Fuel Optimal Guidance Law For Powered Descent Mars Landing

With the deepening researched about external space exploration activities, the exploration tasks have not limited in the earth and the moon, which have extended to planets and comets. The types of exploration tasks have been developed from flying-by, surrounded detection and hard landing to the soft landing and sampling return in recent years. The process of powered descending aims at completing the finial landing task, which is an important phase for studying planets closely.

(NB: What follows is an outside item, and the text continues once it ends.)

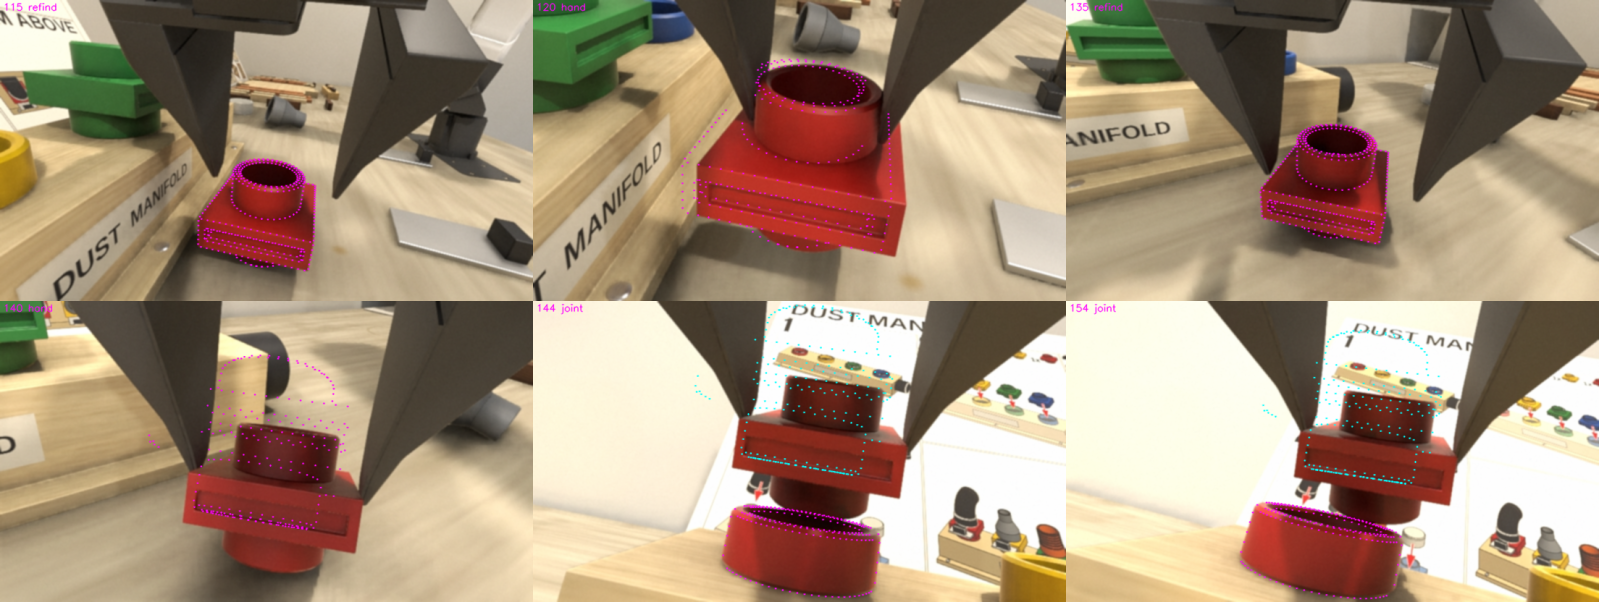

In order to meet the needs of reliability and fuel consumption, fuel-optimal trajectory optimization and the optimal tracking guidance strategy are researched deeply, which contains certain aspects as follows:Firstly, the motion equation is obtained by simplifying, and the trajectory optimization problem is transformed into the convex optimization problem, which can be solved. By the trajectory optimization, plenty of fuel-optimal trajectories are obtained with different initial states, which will be used in the following researches.Secondly, a tracking guidance law based on the second-order sliding mode is proposed. The classical variable structure control has certain shortcomings, such as the chattering phenomenon, the slow dynamic response rate and low robustness under atmospheric disturbances, therefore, a finite-time convergence second-order sliding mode with robustness is designed. Theories prove the existence, accessibility and robustness. The proposed sliding mode based tracking guidance law is deduced, which is shown effective in the numerical simulation.Thirdly, in order to save the storage space, a new method of the fuel-optimal trajectory is put forward, which is defined as way-points in this paper. New way-points are defined according to the thrust change rule, which combined with Linear Guidance Law(LGL) to constitute a new guidance strategy. The new guidance strategy can not only have the optimality of fuel, but also save the storage space compared with the classical nominal trajectory guidance. Then, the way-points with atypical initial positions are obtained by linear interpolation and cubic spline interpolation respectively, which are proved effective in the numerical simulation.